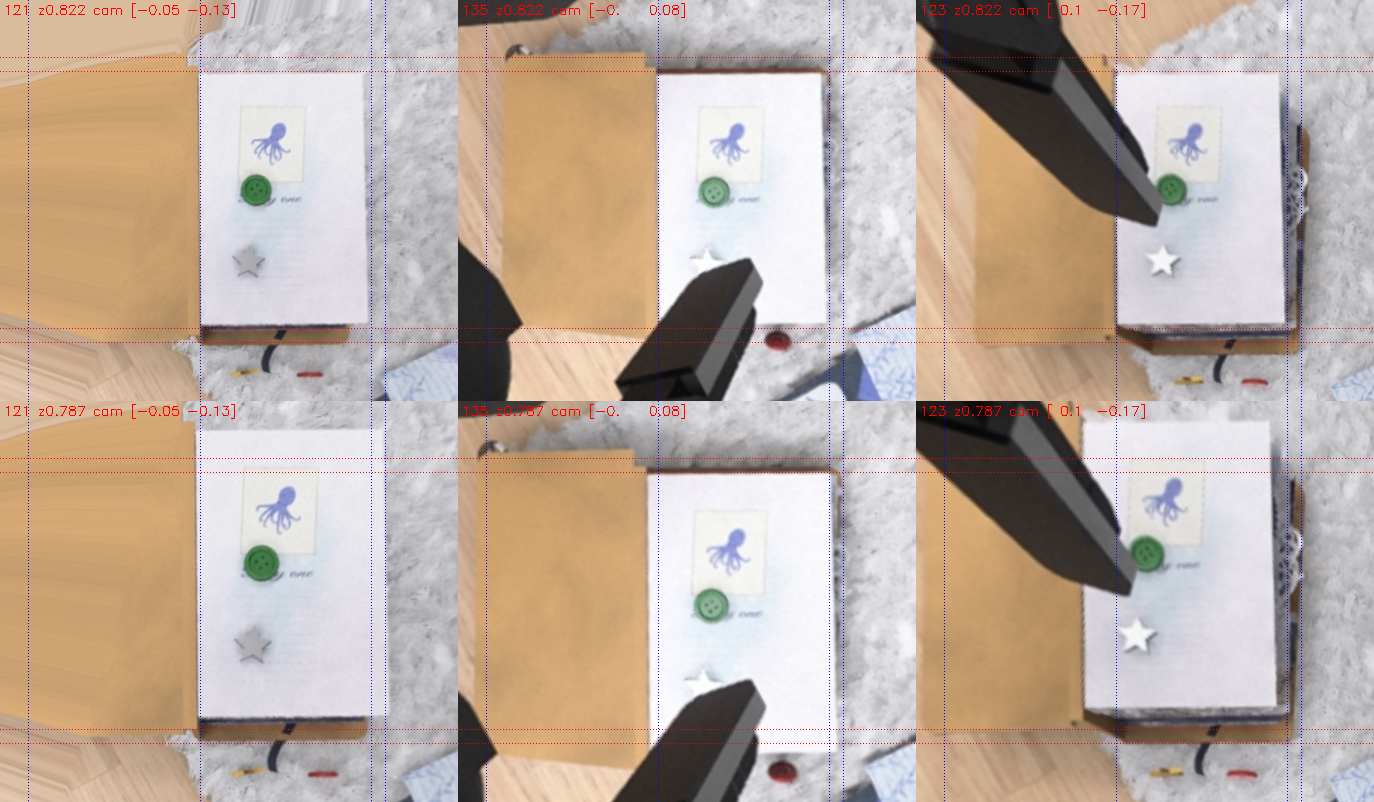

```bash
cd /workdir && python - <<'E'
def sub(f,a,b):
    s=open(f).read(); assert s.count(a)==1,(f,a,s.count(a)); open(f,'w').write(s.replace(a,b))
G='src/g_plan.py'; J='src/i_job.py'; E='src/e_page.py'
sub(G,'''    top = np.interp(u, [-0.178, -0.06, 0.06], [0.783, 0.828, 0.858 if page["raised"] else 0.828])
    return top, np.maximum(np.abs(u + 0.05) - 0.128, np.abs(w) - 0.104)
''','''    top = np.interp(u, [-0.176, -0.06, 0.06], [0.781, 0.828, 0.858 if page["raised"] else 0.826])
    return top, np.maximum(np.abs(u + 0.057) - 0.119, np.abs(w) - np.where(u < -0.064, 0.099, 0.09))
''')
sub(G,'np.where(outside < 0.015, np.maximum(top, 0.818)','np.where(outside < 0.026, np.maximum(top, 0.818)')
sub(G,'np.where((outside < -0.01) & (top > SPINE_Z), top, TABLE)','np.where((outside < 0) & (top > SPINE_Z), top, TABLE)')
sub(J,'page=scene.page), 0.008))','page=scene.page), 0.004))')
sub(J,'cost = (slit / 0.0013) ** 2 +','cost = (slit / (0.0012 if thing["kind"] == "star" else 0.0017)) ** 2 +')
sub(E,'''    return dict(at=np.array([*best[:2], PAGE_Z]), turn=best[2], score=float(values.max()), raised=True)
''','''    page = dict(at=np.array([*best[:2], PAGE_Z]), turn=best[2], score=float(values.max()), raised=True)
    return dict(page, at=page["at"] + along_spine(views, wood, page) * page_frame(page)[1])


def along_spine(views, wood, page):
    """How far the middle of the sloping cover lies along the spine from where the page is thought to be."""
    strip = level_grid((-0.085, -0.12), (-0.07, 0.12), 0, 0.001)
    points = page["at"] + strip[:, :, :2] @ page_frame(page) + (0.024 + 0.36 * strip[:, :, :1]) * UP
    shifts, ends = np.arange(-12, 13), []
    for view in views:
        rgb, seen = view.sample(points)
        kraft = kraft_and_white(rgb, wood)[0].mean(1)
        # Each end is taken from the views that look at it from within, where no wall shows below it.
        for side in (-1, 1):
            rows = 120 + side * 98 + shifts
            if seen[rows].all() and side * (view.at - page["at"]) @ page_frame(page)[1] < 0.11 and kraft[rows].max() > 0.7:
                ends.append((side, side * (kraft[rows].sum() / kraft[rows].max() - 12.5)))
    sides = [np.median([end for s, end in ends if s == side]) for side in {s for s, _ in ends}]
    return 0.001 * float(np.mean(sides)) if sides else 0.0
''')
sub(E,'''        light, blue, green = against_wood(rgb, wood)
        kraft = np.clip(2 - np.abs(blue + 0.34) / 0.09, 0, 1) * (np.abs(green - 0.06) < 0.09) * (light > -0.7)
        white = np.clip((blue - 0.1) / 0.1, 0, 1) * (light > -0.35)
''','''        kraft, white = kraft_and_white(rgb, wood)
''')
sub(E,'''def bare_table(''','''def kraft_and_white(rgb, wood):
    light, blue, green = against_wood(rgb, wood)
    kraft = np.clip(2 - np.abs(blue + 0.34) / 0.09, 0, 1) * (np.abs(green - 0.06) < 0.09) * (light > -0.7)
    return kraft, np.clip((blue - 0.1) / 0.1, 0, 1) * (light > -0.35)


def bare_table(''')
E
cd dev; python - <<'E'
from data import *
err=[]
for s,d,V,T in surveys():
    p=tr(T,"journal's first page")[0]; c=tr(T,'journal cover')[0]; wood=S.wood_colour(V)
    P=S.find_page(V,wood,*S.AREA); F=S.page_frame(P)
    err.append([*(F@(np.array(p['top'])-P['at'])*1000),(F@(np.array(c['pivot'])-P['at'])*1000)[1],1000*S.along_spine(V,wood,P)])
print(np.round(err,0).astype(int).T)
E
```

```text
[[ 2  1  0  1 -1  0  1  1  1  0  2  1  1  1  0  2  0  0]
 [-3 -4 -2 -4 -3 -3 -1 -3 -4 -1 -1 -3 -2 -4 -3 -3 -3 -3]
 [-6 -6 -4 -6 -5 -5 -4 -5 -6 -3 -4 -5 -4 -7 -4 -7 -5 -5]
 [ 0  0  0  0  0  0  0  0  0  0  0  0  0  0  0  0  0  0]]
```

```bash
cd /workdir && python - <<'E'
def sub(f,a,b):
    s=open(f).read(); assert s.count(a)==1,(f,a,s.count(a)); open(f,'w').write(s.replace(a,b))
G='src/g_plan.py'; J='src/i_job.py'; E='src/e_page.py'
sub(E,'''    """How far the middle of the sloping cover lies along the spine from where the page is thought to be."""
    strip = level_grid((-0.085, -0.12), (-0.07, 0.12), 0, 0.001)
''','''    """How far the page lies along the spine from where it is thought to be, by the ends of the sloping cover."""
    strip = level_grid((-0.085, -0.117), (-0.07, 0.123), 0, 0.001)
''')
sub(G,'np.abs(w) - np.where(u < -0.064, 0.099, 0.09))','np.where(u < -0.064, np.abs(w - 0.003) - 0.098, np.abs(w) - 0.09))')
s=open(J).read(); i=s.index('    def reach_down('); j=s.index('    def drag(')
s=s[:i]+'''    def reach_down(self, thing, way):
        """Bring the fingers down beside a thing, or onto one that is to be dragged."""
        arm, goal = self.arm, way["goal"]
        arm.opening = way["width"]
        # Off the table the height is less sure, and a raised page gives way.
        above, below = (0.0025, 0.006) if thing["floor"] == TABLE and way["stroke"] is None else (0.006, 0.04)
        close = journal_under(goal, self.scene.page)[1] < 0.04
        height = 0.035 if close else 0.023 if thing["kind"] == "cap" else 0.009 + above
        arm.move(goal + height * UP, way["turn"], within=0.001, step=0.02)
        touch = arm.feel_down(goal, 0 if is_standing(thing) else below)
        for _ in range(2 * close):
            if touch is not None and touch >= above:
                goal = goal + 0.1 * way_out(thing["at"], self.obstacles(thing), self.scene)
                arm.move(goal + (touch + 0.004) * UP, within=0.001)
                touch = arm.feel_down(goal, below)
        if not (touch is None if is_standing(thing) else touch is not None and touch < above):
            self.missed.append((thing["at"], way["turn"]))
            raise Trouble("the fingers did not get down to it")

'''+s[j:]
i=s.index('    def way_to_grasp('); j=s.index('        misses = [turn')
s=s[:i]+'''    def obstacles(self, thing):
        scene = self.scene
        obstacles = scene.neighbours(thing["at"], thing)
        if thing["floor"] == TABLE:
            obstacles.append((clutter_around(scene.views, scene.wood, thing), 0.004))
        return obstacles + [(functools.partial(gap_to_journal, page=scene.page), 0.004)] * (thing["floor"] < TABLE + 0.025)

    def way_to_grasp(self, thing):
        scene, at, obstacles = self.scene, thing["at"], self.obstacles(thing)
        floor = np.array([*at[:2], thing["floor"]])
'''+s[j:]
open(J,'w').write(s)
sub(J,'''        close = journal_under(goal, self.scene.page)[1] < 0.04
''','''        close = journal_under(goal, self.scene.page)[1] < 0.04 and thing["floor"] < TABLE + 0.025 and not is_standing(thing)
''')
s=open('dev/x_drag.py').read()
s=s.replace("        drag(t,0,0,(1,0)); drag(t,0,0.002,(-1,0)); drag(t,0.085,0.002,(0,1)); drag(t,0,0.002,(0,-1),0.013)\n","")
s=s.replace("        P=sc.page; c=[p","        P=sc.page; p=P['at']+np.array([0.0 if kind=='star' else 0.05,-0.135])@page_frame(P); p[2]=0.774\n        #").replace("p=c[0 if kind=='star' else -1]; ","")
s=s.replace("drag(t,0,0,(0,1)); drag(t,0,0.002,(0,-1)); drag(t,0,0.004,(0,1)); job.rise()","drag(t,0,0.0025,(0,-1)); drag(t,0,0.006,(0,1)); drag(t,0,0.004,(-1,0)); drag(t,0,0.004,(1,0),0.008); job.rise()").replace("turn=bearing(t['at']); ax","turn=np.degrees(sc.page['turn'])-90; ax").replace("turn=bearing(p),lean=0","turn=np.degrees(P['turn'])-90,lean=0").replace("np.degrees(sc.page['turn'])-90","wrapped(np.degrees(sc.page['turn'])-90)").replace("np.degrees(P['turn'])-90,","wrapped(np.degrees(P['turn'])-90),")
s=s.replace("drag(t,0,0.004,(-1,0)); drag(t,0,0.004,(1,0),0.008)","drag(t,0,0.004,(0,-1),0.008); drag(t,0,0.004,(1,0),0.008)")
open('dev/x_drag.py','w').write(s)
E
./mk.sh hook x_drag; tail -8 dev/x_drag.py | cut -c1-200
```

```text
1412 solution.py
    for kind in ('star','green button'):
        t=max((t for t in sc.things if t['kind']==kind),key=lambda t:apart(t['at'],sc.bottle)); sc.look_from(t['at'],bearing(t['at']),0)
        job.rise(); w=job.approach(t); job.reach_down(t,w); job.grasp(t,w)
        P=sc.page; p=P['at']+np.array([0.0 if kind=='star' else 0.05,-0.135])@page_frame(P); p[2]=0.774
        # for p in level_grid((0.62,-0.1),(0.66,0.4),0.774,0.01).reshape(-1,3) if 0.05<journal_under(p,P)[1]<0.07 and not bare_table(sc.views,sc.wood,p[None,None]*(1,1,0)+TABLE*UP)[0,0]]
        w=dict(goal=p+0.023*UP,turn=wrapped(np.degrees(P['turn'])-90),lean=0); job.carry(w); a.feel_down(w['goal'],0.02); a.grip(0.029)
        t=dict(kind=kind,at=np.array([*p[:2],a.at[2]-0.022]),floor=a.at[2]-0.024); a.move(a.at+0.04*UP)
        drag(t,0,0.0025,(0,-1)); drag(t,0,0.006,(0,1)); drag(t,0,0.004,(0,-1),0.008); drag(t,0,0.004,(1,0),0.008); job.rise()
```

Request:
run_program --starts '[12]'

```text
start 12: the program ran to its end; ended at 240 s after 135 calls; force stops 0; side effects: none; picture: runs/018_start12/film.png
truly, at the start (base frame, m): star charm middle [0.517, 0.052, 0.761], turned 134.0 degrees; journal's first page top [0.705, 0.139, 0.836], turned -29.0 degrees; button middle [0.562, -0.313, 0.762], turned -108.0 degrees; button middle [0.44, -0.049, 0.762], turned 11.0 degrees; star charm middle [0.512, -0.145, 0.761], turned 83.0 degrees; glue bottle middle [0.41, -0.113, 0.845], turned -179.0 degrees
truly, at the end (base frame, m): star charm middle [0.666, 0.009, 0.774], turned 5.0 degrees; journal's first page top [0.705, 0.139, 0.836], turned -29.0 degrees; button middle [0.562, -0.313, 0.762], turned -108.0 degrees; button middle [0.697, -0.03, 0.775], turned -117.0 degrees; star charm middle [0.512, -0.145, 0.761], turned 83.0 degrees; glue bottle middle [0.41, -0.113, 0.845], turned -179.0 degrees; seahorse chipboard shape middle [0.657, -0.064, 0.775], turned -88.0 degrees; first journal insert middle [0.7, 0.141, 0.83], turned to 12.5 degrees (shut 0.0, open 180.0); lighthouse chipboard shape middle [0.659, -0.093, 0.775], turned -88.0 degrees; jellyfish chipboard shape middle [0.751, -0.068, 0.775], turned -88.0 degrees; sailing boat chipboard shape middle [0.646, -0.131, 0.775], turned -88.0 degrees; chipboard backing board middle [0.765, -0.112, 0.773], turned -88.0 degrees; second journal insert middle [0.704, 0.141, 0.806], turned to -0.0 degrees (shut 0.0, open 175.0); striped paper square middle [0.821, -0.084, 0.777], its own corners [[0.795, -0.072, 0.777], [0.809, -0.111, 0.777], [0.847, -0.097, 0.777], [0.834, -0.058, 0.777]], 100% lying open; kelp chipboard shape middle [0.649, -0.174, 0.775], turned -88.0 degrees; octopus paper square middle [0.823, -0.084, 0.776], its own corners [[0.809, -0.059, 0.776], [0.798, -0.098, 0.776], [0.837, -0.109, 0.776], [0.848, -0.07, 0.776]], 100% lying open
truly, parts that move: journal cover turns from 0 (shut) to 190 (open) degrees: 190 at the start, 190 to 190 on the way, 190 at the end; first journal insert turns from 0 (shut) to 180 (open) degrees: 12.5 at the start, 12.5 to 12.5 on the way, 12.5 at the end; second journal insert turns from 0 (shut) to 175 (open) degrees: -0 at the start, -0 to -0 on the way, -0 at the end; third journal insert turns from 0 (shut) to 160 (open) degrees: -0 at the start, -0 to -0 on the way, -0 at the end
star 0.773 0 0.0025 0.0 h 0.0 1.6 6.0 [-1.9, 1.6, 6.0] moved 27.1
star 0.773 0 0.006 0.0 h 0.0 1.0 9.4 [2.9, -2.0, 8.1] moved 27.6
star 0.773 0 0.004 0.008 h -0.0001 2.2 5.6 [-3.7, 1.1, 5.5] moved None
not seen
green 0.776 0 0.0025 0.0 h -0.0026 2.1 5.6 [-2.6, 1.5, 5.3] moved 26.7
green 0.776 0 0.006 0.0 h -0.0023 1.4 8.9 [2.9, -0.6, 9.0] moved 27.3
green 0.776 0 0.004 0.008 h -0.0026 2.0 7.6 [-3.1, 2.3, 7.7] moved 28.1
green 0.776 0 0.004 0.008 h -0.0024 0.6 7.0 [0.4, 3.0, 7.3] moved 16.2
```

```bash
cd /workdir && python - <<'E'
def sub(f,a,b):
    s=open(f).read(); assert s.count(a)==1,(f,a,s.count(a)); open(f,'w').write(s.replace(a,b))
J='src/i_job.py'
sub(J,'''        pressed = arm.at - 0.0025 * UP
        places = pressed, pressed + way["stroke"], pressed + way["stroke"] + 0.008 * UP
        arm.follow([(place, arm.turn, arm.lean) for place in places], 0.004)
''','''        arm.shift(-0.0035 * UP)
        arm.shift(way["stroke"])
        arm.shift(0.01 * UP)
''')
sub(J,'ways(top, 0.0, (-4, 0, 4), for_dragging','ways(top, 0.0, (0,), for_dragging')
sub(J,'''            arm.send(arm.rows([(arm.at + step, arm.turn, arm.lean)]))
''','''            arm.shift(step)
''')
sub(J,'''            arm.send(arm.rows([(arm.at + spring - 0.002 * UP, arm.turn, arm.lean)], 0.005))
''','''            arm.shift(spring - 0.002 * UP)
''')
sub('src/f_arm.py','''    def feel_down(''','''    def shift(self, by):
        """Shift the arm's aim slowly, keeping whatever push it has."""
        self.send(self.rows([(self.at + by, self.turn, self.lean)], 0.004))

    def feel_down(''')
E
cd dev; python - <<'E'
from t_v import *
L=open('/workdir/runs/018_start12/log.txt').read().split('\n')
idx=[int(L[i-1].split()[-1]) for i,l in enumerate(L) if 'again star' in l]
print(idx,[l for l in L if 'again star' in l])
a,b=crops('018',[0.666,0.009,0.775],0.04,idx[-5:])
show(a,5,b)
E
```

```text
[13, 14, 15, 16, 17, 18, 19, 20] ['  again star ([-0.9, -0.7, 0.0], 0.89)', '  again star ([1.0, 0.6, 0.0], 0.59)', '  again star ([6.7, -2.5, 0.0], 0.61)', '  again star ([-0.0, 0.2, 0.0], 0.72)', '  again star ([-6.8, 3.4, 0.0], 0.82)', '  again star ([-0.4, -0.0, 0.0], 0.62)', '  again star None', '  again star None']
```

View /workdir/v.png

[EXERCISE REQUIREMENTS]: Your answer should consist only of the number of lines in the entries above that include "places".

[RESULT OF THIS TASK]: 2